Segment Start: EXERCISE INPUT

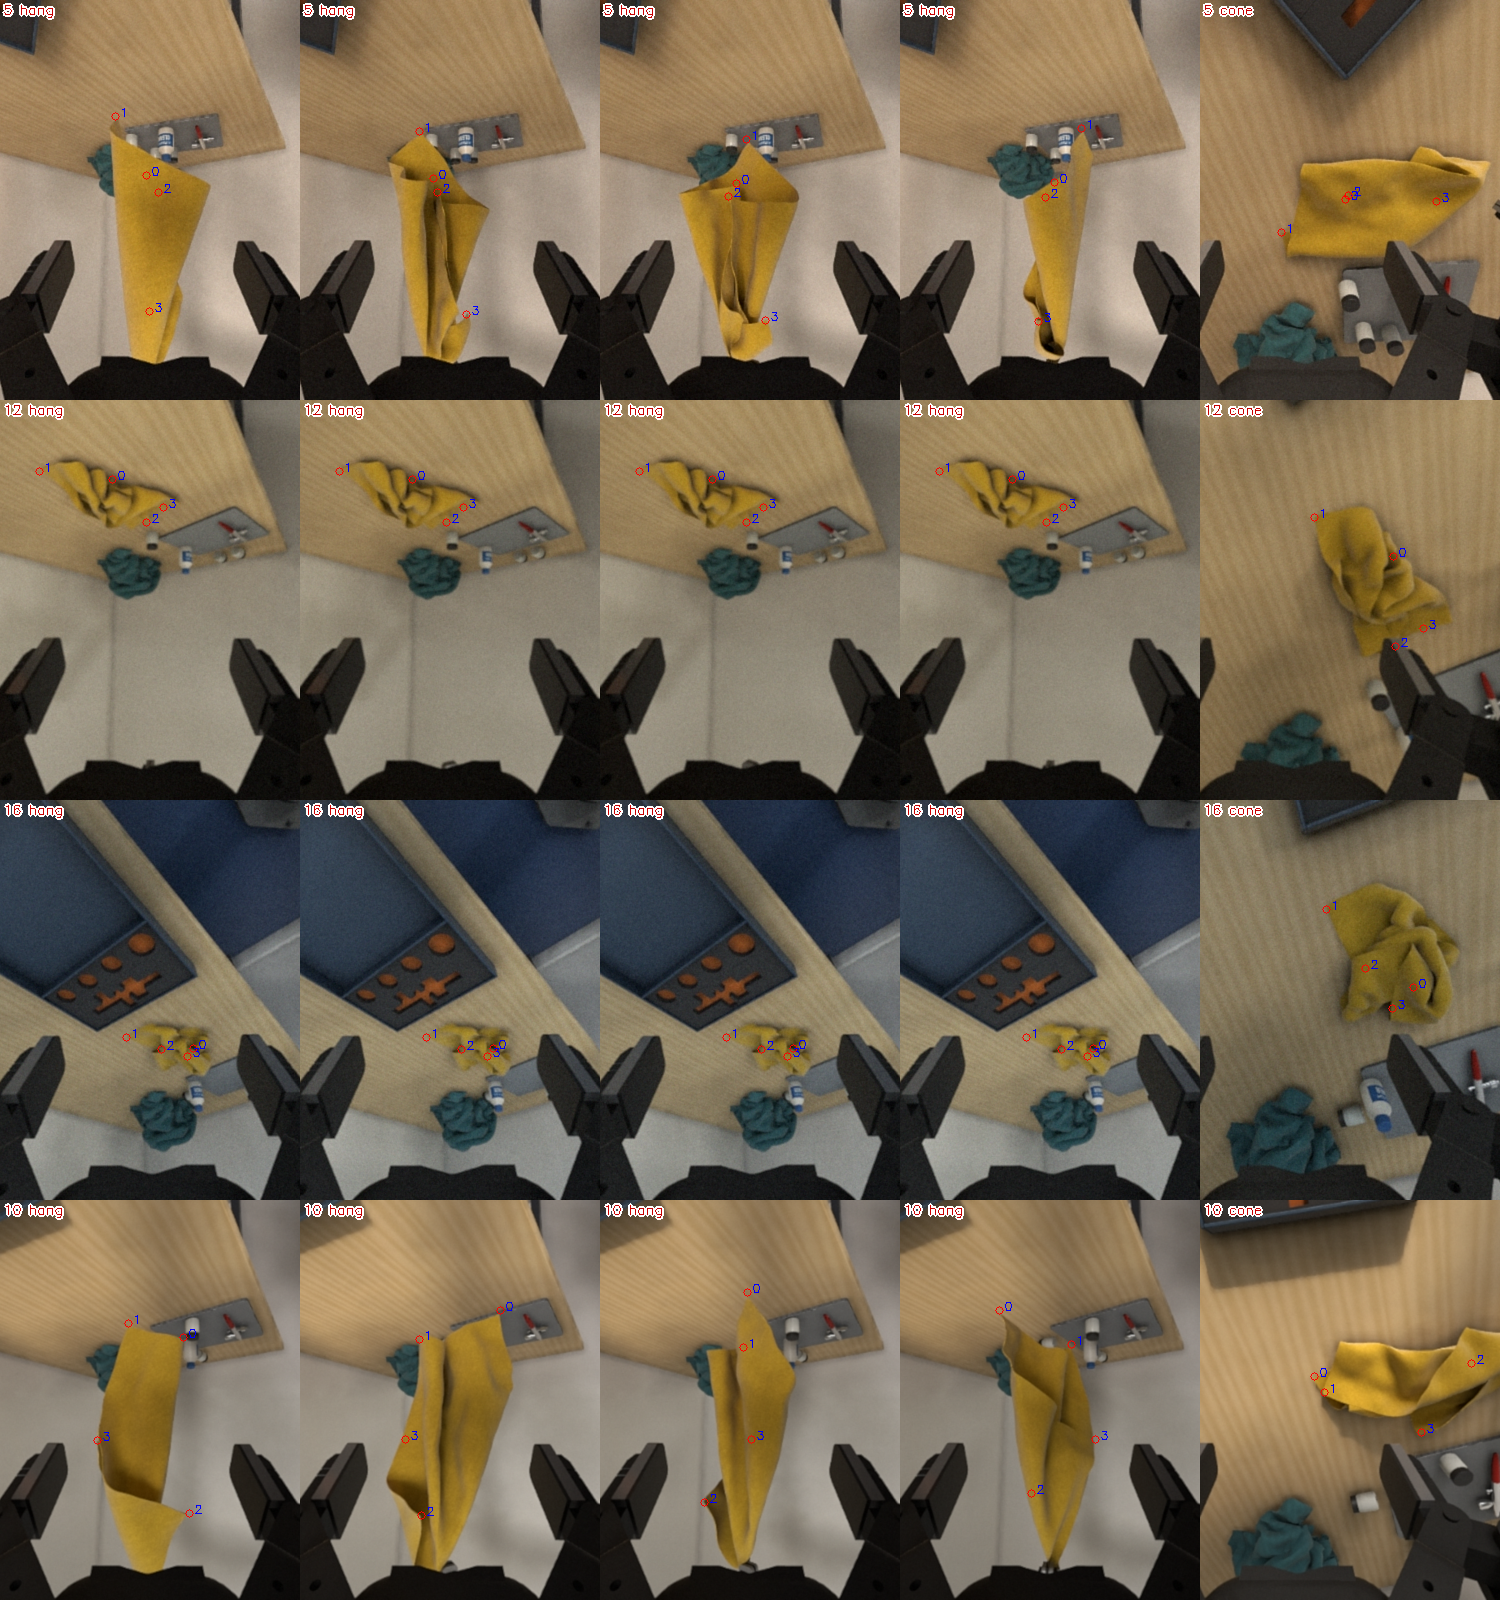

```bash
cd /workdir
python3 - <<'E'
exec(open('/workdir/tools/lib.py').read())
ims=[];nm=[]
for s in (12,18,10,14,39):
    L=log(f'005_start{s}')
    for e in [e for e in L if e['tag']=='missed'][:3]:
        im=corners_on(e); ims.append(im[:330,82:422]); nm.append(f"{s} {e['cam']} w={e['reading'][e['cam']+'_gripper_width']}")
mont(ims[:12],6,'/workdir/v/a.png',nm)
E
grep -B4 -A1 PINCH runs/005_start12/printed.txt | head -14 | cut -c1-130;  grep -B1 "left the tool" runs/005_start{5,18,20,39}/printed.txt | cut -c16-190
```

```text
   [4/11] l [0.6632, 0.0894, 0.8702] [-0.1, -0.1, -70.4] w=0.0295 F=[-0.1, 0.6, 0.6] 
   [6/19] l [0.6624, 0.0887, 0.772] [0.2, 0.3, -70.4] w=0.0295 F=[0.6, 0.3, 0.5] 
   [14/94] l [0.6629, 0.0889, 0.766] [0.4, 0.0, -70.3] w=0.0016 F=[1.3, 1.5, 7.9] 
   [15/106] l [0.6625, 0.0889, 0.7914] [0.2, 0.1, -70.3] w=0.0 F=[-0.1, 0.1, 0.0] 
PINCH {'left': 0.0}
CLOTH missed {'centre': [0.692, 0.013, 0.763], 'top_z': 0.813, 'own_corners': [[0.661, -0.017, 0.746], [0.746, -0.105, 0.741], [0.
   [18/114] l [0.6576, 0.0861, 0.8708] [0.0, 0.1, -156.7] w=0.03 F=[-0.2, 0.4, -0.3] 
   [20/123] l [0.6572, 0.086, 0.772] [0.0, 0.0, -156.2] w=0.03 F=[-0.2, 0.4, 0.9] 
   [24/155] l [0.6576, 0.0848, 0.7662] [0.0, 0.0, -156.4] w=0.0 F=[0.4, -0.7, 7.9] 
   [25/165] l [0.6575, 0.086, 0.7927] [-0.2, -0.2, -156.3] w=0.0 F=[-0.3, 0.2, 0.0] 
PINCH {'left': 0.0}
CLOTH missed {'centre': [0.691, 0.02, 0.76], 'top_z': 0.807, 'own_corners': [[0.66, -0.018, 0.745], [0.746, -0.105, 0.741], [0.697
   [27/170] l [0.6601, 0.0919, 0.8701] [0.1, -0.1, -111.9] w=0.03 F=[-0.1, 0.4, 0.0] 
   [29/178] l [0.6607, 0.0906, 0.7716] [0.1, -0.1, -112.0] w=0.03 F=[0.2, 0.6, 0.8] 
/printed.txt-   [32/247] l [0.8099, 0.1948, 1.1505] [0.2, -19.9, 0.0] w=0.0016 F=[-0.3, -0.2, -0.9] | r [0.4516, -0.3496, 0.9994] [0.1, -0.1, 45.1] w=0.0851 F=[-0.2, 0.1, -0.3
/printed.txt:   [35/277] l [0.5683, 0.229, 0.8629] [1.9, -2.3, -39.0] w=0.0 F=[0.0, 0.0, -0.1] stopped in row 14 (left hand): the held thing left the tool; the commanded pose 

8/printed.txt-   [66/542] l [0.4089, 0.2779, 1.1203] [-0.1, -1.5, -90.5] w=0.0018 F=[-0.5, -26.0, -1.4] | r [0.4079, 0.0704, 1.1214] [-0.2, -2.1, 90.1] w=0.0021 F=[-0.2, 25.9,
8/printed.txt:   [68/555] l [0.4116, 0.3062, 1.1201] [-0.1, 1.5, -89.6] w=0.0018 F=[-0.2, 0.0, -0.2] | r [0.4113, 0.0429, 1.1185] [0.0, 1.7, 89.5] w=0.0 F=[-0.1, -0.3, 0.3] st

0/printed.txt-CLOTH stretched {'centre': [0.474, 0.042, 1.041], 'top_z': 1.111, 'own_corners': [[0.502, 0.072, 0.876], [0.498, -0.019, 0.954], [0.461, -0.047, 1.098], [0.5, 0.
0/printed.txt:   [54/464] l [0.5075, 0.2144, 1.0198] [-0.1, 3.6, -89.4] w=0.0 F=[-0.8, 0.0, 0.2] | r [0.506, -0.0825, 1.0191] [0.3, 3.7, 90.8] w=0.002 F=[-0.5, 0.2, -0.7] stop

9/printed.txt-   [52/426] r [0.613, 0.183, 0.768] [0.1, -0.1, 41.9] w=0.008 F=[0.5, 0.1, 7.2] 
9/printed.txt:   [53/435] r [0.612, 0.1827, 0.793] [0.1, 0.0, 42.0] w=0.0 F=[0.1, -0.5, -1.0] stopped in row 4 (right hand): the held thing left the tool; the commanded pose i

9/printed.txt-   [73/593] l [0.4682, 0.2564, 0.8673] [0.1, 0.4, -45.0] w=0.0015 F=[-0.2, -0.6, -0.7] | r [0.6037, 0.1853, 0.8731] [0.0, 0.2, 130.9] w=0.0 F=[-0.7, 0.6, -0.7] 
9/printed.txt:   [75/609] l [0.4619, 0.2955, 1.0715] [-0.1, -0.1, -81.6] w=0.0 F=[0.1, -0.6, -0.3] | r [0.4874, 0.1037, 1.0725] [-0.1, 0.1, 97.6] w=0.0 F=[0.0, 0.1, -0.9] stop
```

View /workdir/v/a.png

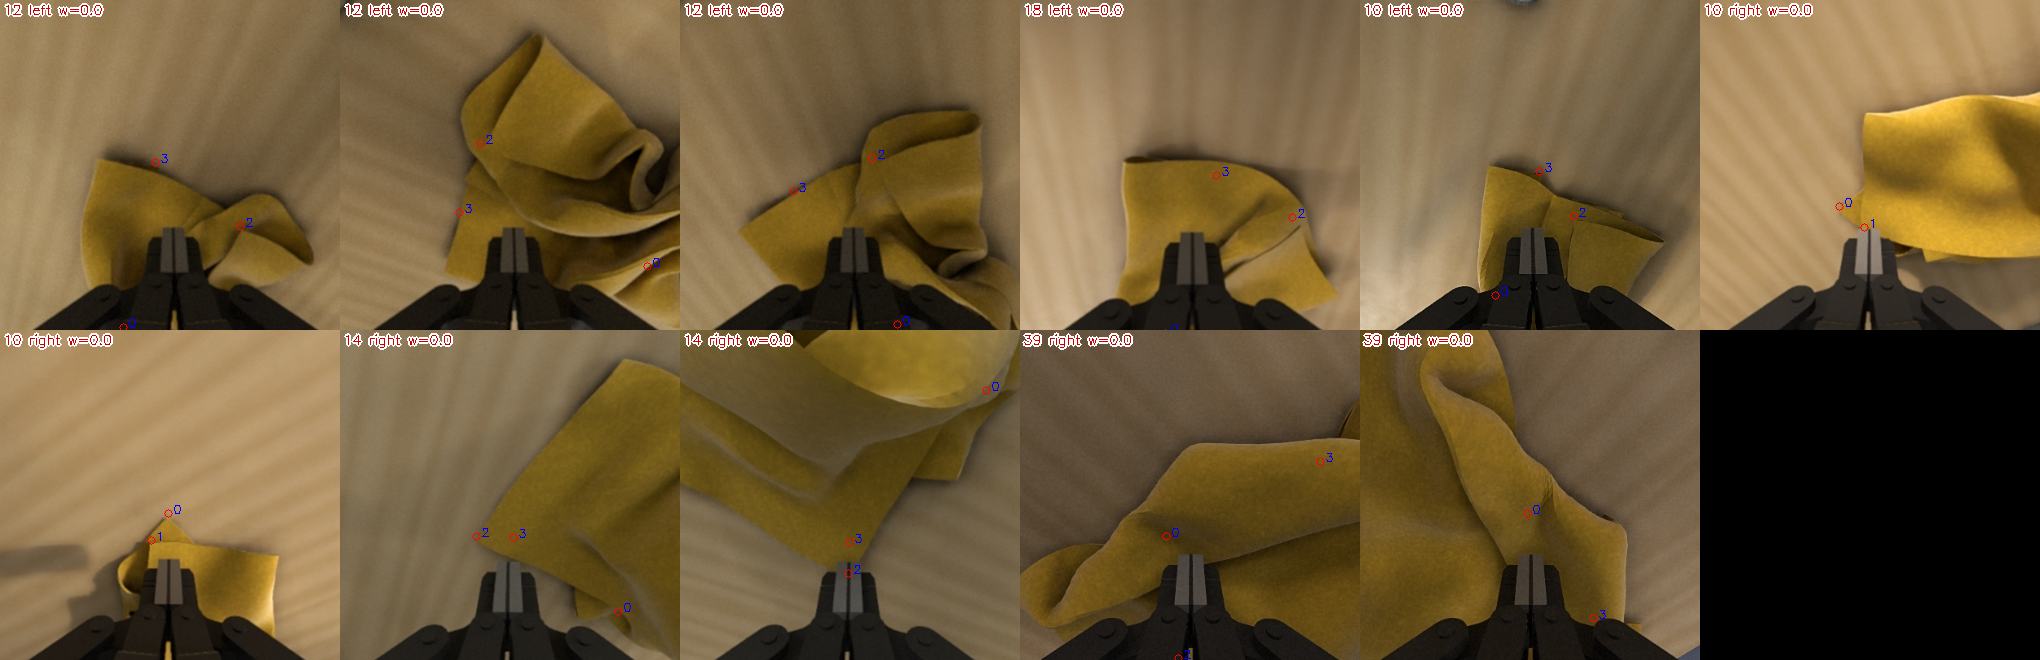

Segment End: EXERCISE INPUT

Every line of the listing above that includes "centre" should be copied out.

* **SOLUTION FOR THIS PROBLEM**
CLOTH missed {'centre': [0.692, 0.013, 0.763], 'top_z': 0.813, 'own_corners': [[0.661, -0.017, 0.746], [0.746, -0.105, 0.741], [0.
CLOTH missed {'centre': [0.691, 0.02, 0.76], 'top_z': 0.807, 'own_corners': [[0.66, -0.018, 0.745], [0.746, -0.105, 0.741], [0.697
0/printed.txt-CLOTH stretched {'centre': [0.474, 0.042, 1.041], 'top_z': 1.111, 'own_corners': [[0.502, 0.072, 0.876], [0.498, -0.019, 0.954], [0.461, -0.047, 1.098], [0.5, 0.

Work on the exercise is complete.